[pycrypto] Policy changes - Now accepting patches from the U.S.
Dwayne C. Litzenberger
dlitz at dlitz.net
Tue Nov 30 18:06:22 CST 2010
On Tue, Nov 30, 2010 at 11:06:58AM -0500, Paul Koning wrote:
>Indeed it's a limitation. I remember the exact same issue in the days of
>the FreeSWAN project (which was also Canada-based, and had a strict "no US
>contributions" policy that was not relaxed).
Does anybody actually still use FreeS/WAN?
On the other hand, other large projects, like Debian, Ubuntu, Mozilla,
etc., have integrated crypto into their main distributions. If the people
in the Canadian or U.S. government(s) do something stupid with crypto
export laws, it's not just going to be PyCrypto that's affected.

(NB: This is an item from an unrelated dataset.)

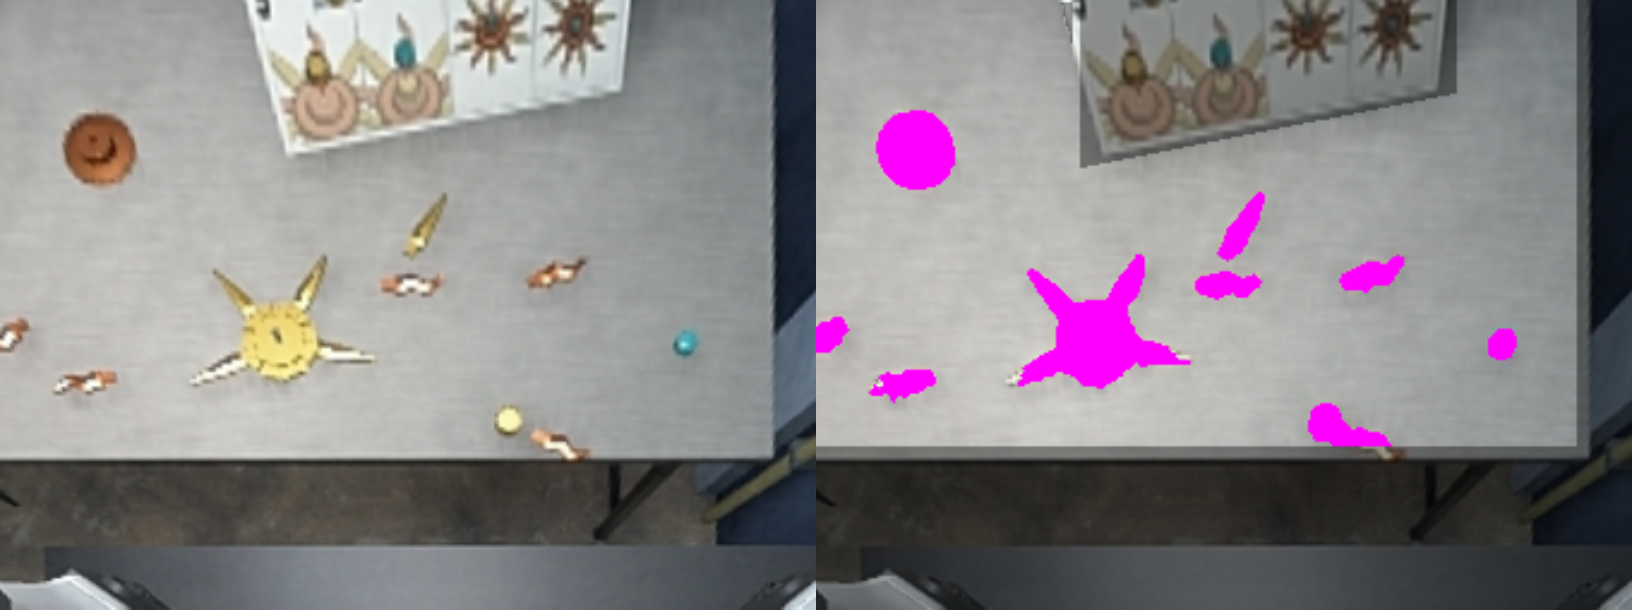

>50%? I must admit that it's a while since I seriously studied the rules.
>So I did some reading. There are definitions of what fraction is "de
>minimis" ("too small to matter") -- the one that appears to apply is 10%.
>And there are some conditions where *any* contribution is enough to
>matter; I did not analyze all the specifics. (If you want to do the
>reading, see section 734 of the US export regulations.)
Oh, I don't know; you're probably right. One of the painful things about
this is that I don't have an international traffic-in-arms lawyer on
retainer.
>> As for the actual regulations, from my perspective, the current Canadian
>> and American rules aren't that different from each other, as far as
>> software "in the public domain" are concerned. Both countries maintain
>> lists of countries that you can't deliberately export to, and the US
>> additionally requires a one-time "TSU NOTIFICATION" email.
>
>One consideration is that you may be traveling down a one way road. Once
>you take this step you can't go back. While today's regulations may make
>that tolerable, tomorrow's may not be so benign. The export rules are
>subject to random change at any time, without any rational process
>involved.
I agree; that was the reason that I implemented the no-US-origin policy in
the first place. However, I'm tired of turning down good patches from
people, while not getting patchees from outside the US. At the current
rate, Python 3.x support is never going to happen. *Something* needs to
change.
<rant>
You talk about rational processes... *Legislation* is also subject to
random change at any time, without any rational process involved. Look
at what's happening with copyright. Look at how effectively we're
dealing with global warming. Look at software patents, the DMCA,
Australian wiretap laws, airport security.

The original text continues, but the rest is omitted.